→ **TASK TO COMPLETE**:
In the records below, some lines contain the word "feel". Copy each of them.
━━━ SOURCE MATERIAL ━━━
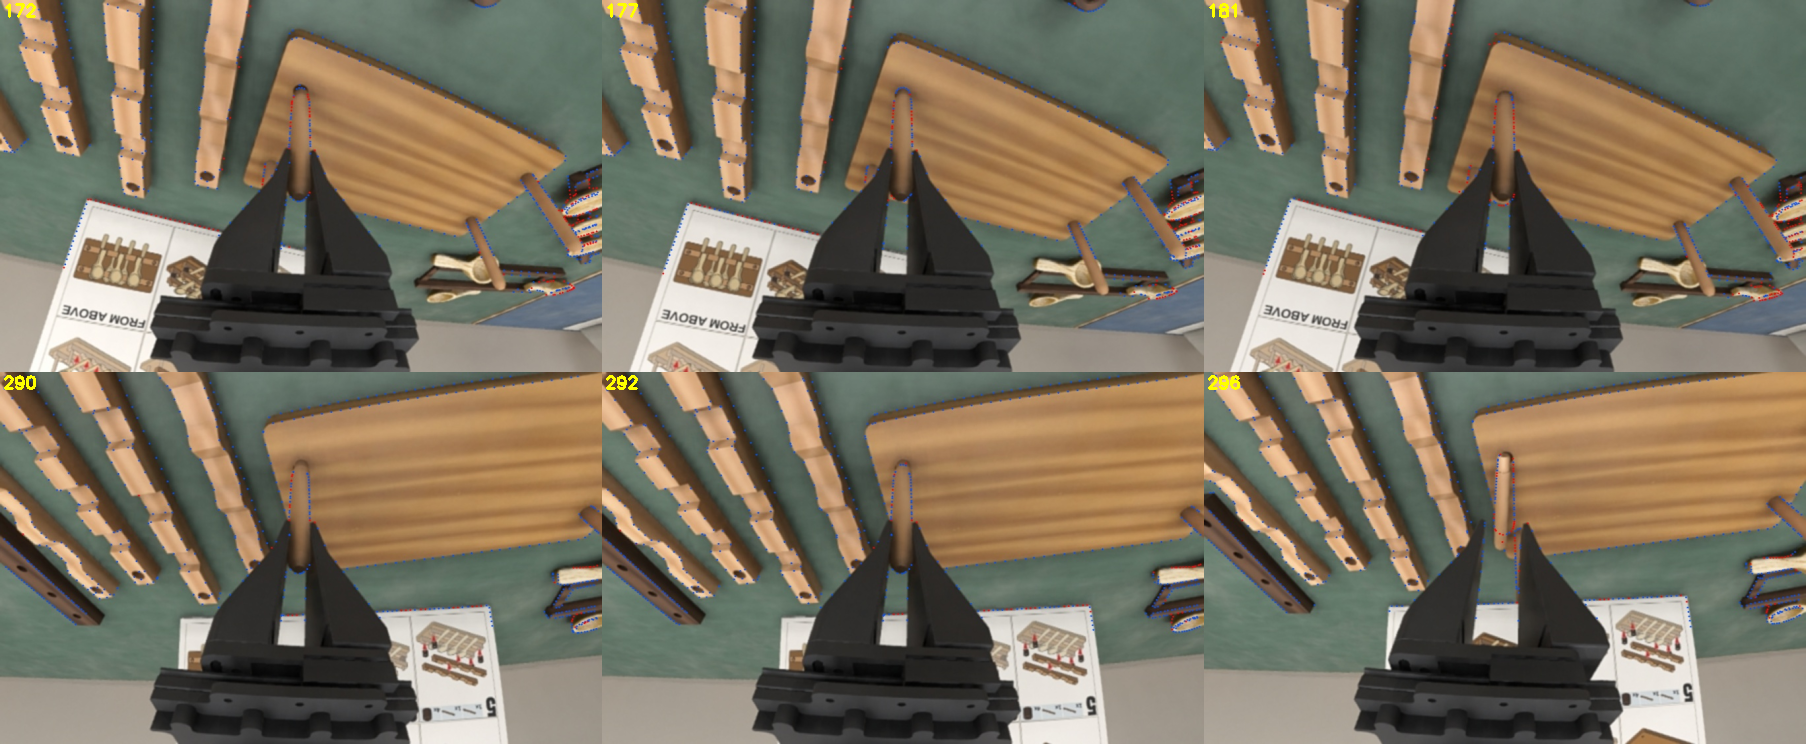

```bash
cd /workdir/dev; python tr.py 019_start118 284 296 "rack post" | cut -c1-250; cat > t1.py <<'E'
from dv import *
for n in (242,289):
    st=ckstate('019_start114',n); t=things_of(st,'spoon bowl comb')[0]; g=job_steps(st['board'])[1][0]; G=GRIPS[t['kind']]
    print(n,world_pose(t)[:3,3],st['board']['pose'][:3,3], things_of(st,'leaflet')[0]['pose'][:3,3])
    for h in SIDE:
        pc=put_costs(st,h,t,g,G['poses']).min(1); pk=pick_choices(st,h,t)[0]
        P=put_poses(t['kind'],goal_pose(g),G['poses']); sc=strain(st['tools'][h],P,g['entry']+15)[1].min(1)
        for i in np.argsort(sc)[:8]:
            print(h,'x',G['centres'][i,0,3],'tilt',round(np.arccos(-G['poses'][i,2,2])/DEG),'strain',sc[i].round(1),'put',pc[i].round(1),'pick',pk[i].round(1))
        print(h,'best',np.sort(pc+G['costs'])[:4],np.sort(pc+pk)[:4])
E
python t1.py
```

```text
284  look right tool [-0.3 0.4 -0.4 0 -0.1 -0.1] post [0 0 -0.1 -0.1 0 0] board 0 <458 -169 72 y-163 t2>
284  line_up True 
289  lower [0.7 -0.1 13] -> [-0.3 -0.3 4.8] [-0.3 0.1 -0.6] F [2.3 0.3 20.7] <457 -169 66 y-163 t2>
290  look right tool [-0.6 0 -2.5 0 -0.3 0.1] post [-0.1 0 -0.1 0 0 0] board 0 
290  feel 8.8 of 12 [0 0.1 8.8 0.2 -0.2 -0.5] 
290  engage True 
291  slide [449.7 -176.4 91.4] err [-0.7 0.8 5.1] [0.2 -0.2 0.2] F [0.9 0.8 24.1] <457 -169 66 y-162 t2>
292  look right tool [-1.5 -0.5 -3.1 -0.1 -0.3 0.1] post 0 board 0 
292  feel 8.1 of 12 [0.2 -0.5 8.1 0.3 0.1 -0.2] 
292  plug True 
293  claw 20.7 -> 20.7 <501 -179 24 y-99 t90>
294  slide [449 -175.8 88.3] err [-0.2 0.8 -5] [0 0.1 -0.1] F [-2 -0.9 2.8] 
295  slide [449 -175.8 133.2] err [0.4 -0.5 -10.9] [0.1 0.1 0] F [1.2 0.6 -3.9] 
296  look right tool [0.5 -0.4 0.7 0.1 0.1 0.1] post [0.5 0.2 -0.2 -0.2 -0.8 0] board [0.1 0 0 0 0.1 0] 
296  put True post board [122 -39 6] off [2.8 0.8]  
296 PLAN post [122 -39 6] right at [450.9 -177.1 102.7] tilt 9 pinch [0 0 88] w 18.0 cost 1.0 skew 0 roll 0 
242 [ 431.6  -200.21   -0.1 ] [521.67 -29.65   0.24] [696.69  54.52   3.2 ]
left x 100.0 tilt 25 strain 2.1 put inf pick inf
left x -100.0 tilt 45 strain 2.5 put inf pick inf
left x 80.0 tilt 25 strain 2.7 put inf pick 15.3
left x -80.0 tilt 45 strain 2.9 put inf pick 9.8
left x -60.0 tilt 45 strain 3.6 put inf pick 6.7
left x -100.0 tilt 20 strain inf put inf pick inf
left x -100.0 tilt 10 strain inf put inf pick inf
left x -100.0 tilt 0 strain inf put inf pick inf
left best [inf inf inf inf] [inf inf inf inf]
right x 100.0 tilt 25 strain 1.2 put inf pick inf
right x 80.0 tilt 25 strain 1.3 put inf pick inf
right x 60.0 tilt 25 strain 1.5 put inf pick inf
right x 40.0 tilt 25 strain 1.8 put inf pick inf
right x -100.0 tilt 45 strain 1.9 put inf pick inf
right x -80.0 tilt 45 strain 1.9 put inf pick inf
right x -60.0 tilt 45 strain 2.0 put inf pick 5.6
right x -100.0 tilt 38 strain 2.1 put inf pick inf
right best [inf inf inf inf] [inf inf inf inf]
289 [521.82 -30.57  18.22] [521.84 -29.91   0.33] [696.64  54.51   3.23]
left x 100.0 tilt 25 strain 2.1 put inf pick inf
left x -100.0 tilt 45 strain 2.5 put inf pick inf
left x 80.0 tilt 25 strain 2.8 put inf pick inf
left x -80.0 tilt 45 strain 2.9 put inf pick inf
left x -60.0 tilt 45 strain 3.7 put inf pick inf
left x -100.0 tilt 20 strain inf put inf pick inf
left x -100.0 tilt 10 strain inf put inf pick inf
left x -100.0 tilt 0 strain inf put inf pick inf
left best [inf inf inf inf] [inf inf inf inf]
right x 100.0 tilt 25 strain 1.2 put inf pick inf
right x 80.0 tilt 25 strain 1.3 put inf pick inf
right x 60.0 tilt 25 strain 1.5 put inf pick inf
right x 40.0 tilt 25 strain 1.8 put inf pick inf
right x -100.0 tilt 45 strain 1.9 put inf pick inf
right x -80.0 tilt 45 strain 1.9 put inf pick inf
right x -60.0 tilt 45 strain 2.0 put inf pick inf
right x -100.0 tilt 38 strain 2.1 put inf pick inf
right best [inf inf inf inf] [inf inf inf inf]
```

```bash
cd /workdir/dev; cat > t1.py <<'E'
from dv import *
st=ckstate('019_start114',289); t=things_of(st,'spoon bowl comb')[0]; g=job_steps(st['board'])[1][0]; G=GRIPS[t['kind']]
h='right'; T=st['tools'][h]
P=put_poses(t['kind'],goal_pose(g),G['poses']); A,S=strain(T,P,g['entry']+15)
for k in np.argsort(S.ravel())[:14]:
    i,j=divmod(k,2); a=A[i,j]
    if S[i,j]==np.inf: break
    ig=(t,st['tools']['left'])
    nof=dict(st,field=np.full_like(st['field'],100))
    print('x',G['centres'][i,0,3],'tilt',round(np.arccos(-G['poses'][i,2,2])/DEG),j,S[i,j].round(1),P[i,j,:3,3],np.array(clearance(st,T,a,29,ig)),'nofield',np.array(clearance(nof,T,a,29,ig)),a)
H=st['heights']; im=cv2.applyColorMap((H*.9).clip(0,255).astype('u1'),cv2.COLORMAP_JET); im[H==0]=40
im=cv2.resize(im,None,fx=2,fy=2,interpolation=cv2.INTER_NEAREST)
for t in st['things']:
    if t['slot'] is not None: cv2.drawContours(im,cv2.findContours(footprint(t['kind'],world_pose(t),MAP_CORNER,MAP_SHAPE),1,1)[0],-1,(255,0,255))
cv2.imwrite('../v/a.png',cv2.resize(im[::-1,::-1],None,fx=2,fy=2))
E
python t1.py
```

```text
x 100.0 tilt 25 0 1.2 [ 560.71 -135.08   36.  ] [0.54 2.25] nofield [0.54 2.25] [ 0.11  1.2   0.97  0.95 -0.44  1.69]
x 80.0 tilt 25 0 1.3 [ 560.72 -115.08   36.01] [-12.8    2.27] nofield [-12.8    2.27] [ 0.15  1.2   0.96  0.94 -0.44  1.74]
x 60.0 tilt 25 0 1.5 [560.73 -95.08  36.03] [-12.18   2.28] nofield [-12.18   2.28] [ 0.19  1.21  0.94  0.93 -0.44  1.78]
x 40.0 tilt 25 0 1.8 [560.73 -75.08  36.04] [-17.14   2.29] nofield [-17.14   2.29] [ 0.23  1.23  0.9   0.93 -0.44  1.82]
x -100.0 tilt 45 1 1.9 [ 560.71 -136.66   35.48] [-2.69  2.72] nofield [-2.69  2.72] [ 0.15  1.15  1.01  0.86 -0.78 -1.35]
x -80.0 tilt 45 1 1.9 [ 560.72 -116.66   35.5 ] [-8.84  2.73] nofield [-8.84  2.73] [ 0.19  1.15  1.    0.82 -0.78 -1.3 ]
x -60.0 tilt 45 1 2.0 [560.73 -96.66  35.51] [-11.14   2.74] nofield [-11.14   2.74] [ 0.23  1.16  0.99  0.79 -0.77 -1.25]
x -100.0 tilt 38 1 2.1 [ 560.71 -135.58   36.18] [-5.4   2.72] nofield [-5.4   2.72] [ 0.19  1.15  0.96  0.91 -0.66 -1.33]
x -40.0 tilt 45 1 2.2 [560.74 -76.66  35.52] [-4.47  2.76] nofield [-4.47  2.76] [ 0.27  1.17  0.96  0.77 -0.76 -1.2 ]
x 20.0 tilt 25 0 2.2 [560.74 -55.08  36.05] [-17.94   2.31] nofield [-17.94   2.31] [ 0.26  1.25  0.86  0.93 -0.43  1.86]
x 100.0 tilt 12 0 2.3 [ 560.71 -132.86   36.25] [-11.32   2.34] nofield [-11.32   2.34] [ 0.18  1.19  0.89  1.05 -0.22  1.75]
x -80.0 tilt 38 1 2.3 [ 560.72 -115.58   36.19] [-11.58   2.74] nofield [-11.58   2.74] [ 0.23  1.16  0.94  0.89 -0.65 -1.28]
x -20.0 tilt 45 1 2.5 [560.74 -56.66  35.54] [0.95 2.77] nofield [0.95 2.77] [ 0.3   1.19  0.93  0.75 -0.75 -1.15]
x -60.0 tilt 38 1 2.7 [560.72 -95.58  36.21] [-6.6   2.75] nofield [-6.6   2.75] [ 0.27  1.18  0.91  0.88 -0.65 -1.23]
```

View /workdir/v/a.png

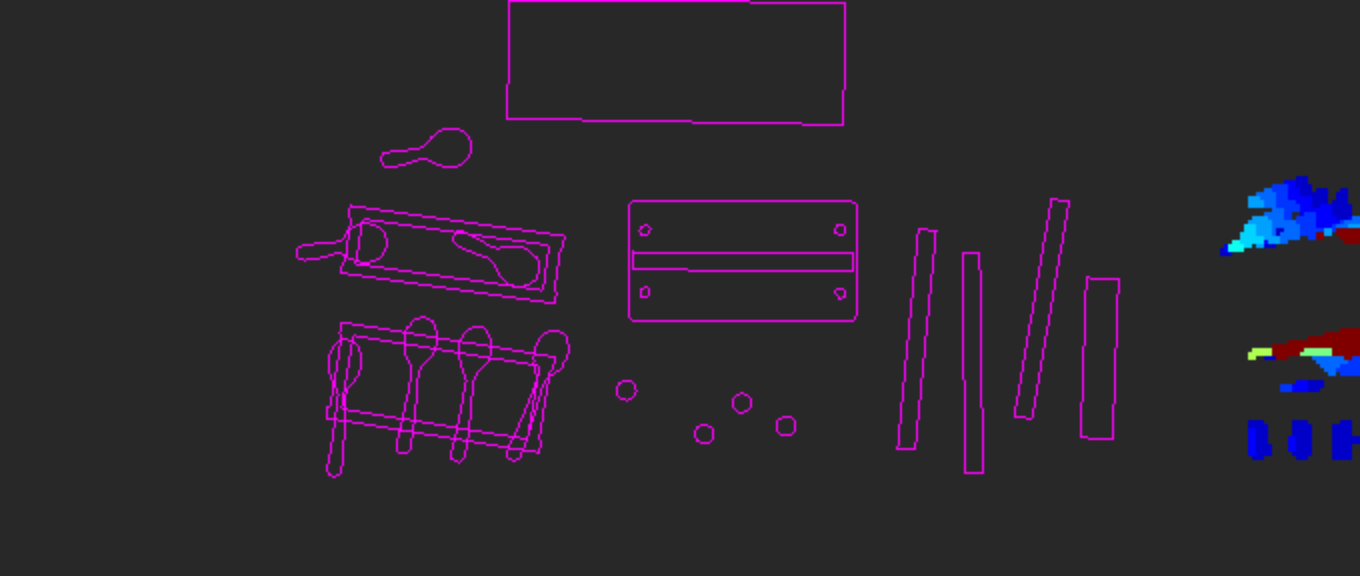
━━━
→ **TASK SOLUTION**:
290  feel 8.8 of 12 [0 0.1 8.8 0.2 -0.2 -0.5] 
292  feel 8.1 of 12 [0.2 -0.5 8.1 0.3 0.1 -0.2] 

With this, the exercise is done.